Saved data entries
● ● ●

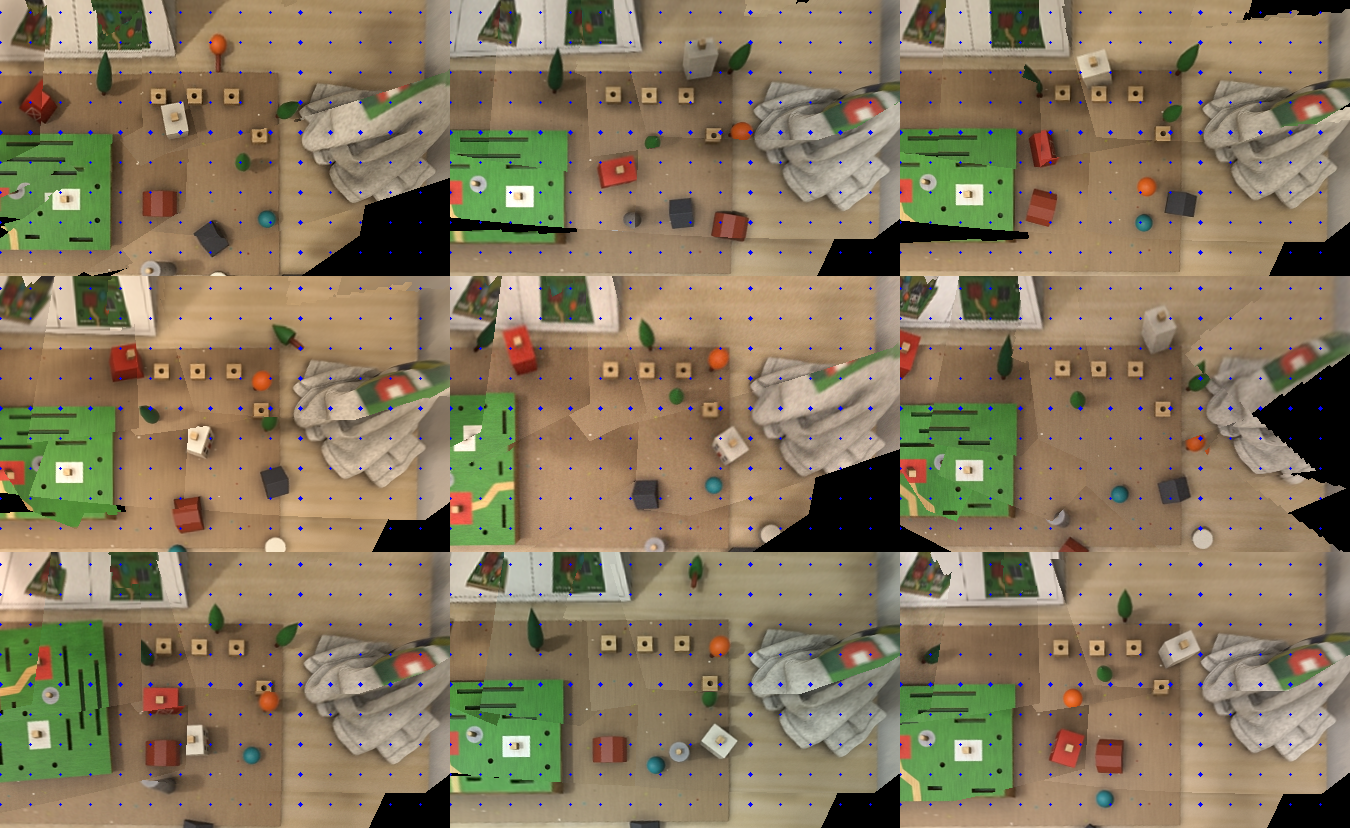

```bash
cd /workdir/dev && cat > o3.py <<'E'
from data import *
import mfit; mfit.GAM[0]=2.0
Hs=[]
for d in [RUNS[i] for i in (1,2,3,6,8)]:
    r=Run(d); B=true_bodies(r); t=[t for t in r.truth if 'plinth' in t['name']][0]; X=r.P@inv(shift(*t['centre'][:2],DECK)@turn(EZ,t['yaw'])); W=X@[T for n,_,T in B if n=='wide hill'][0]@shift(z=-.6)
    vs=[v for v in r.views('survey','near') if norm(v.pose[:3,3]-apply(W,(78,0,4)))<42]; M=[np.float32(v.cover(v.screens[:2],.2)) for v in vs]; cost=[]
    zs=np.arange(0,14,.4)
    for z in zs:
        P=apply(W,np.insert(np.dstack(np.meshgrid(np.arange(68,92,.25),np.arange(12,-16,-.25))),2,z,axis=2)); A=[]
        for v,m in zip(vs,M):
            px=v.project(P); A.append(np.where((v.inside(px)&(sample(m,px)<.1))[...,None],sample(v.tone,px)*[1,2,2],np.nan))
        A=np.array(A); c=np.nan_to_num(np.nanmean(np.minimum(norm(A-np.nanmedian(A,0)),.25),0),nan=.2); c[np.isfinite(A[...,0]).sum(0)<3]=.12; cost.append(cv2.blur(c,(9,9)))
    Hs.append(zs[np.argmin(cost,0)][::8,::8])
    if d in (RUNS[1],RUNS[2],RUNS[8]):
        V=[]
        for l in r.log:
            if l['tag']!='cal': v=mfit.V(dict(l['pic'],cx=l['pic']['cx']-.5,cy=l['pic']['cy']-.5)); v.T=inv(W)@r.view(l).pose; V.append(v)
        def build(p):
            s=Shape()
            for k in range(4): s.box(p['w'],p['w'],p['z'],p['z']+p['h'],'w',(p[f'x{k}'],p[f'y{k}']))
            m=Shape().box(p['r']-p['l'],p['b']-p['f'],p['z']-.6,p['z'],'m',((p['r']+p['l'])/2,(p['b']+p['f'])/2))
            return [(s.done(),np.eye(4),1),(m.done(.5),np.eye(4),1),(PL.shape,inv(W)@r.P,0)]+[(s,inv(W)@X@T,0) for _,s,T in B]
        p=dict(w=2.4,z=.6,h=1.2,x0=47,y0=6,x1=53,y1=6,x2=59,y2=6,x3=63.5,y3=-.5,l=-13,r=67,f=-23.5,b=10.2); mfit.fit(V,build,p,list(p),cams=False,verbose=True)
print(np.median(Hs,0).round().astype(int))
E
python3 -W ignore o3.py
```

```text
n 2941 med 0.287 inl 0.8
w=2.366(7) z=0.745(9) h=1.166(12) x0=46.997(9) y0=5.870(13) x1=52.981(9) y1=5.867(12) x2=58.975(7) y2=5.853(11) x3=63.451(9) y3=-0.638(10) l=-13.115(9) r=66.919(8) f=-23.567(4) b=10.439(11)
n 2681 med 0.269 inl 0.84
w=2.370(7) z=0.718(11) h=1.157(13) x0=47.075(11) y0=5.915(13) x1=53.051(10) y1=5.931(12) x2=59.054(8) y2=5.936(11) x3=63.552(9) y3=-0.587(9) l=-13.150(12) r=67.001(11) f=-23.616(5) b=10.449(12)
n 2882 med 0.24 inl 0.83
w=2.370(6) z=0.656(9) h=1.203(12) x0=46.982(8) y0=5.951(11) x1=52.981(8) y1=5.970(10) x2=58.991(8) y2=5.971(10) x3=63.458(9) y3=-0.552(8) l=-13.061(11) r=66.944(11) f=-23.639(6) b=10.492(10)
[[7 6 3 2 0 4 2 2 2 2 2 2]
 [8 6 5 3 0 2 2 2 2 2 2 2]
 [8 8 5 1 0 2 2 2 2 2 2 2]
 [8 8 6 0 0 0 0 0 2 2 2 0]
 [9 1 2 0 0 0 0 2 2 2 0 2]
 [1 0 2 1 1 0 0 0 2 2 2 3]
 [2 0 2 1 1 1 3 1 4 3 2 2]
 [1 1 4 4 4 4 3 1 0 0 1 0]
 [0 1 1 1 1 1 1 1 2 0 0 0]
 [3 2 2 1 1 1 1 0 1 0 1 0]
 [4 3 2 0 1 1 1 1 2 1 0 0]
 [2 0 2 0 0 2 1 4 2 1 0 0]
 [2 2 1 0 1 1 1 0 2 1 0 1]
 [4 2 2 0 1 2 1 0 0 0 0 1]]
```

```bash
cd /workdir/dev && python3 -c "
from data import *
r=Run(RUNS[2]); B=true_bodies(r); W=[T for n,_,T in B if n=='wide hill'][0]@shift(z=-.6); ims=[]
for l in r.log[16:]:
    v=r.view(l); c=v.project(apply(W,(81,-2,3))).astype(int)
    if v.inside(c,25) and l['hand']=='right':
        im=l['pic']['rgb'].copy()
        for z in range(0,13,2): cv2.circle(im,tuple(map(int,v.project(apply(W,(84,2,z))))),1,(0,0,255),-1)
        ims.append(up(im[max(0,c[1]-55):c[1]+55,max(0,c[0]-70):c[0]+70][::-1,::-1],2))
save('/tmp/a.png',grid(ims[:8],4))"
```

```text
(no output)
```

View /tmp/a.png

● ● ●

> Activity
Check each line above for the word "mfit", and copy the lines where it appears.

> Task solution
import mfit; mfit.GAM[0]=2.0
            if l['tag']!='cal': v=mfit.V(dict(l['pic'],cx=l['pic']['cx']-.5,cy=l['pic']['cy']-.5)); v.T=inv(W)@r.view(l).pose; V.append(v)
        p=dict(w=2.4,z=.6,h=1.2,x0=47,y0=6,x1=53,y1=6,x2=59,y2=6,x3=63.5,y3=-.5,l=-13,r=67,f=-23.5,b=10.2); mfit.fit(V,build,p,list(p),cams=False,verbose=True)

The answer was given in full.